Soon after their conversation, the two lined up two-dozen churches and businesses to meet their supply and demand needs. Now four years later, eighty churches and 100 businesses are involved in Raleigh. Of the 300 people who started the program, 80% have graduated and 90% of the graduates are in full-time jobs. This success rate far exceeds comparable secular job training programs, and has led to the replication of the Jobs Partnership in more than thirty cities across the United States.

What makes this program even more impressive is that it is run by volunteers, not professionals, and it's paid for by private resources rather than taxpayer dollars. It is a break-the-mold model representing the promise of lasting welfare reform. But how do we create a society that has more Jobs Partnership offices and fewer bureaucratic welfare regimes?

One answer is the smart use of welfare savings to build a new poverty-fighting infrastructure. Since the 1996 welfare reform act, states have slashed their caseloads by nearly half, far ahead of schedule. The result is that five-year block grants issued to the states to pay for reform are now piling up in their coffers. Government reports estimate the savings to be at $7 billion today and one study projected the surplus could reach $22 billion by 2002.

The early evidence is that states are making good decisions about where they direct the federal surplus. Every state has increased spending for such essential welfare-to-work services as child care and transportation, and some have even taken a cautious path by placing large sums in a "rainy day" account to use when the economy turns bad.

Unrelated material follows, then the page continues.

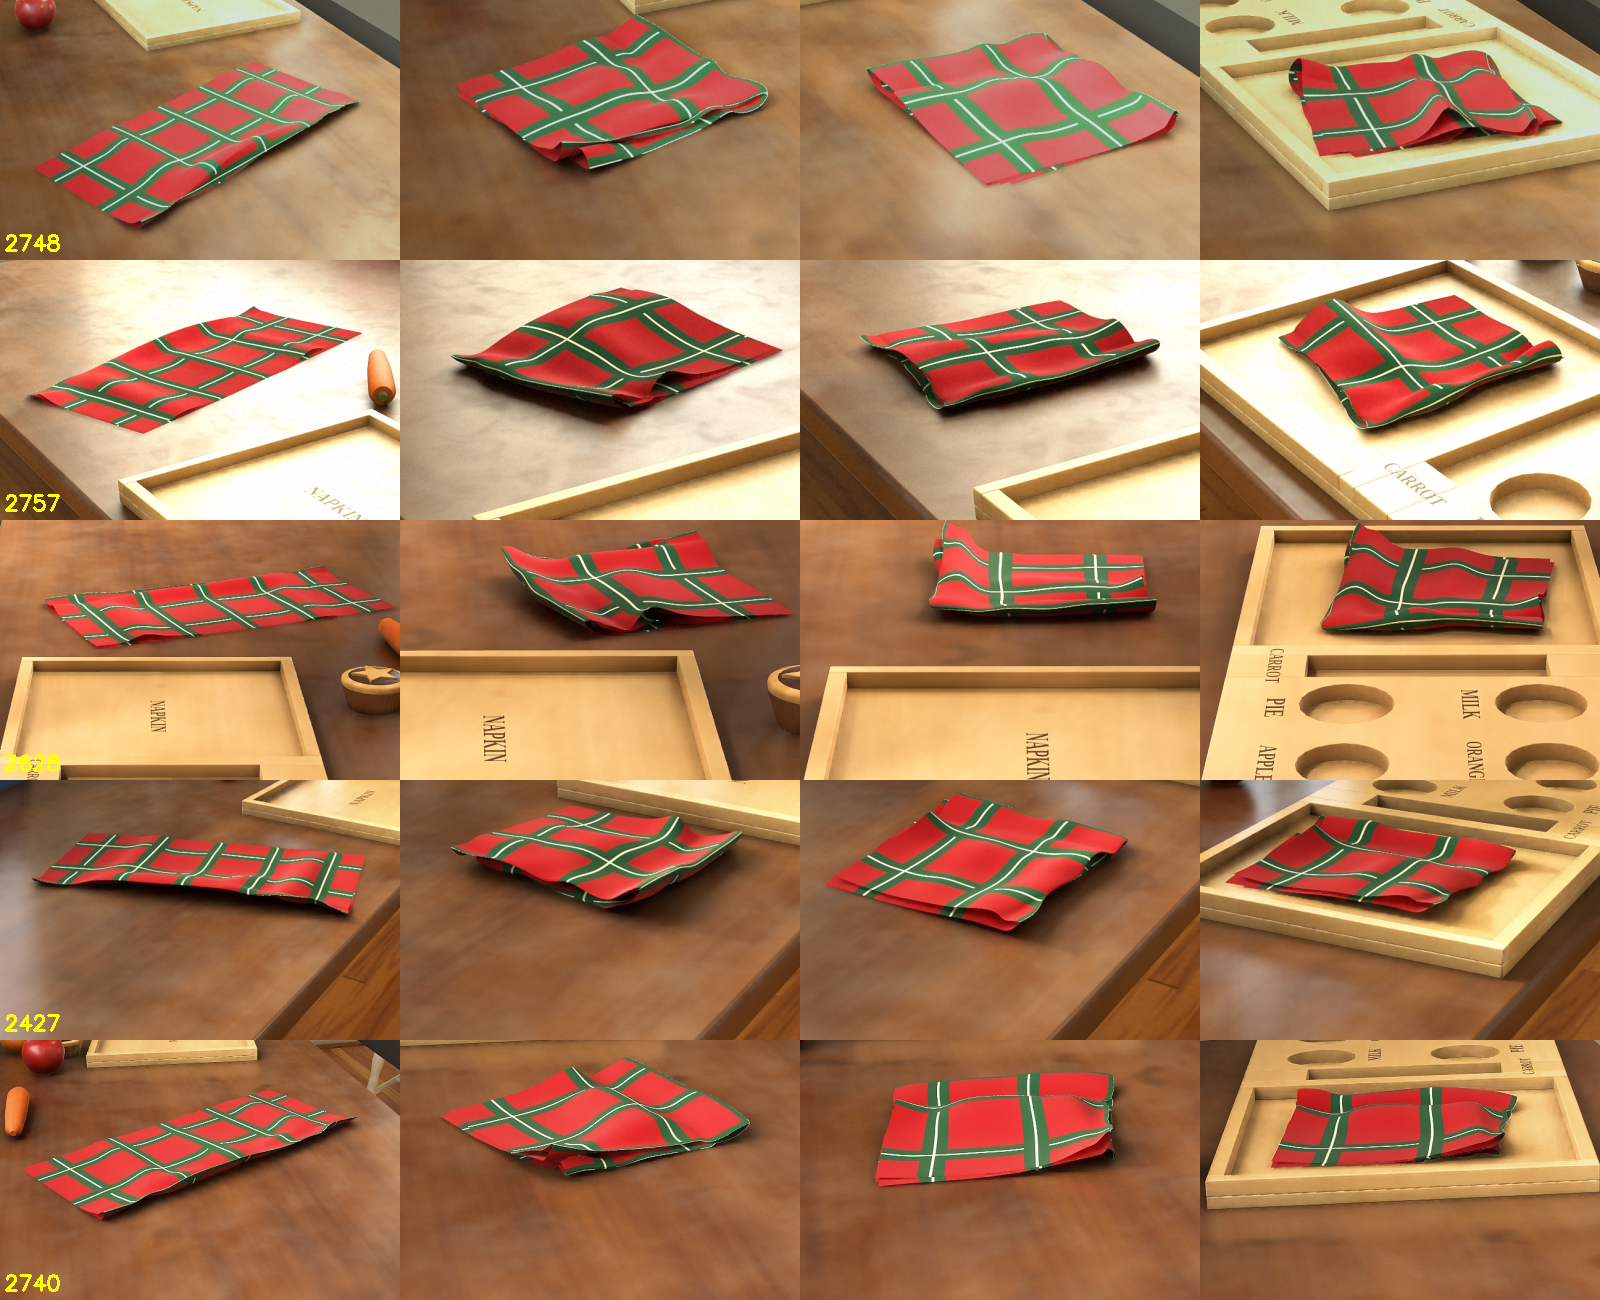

But so far states have only spent funds on additional programs and services that have been tried in the past. The welfare savings represent an opportunity for us to build a new system, one that includes a much more powerful role for private, religious organizations while maintaining a limited yet effective role for government.

Yet it is one thing to agree on this approach, and quite another to successfully realize its potential. It is very difficult to navigate the terrain between the bureaucratic, rule-driven culture of government and the personal, dynamic nature of community organizations. Also, the best answers are often held by the members of the nonprofit community who are unknown because they have spent more time effectively caring for hurting neighbors than writing proposal for government funding.

To address these concerns, it is essential for government to rely on what is known as intermediary organizations. Quality intermediaries posses an authoritative knowledge of a local community's finest assets, they speak the language of both government and the faith community, and they broker services and relationships between the two sides.

The most acclaimed welfare reform intermediary organization is the Good Samaritan Ministries in Ottawa County, Michigan. Ottawa was the first county in the nation to reduce its welfare caseload to zero, and government officials credit much of their success to the $99,000 contract they established with Good Samaritan to mobilize the local church community.

Just as the Biblical "Good Samaritan" cared for a neighbor in need and referred him to appropriate care in the community, so too does the modern organization match needs with care givers. Upon receiving a referral from the county welfare office, Good Samaritan staff assesses the family's needs and connects them to a local church.

This may sound easy, but it is worth a look at other efforts to see just how successful the Ottawa County model is. Compared with local government efforts in San Diego, which spent 18 months recruiting 18 churches to staff a service center information desk, Good Samaritan mobilized over 50 churches in just a few months to perform the more challenging work of mentoring and counseling.

The formula is straightforward. The challenges of delivering post-welfare reform services are too big for government to handle alone. The use of welfare savings to fund a new public/private infrastructure, relying heavily on the role of intermediary organizations to bridge the two sectors, may be the only sustainable resolution to servicng the poor and strengthening America's communities in the 21st century.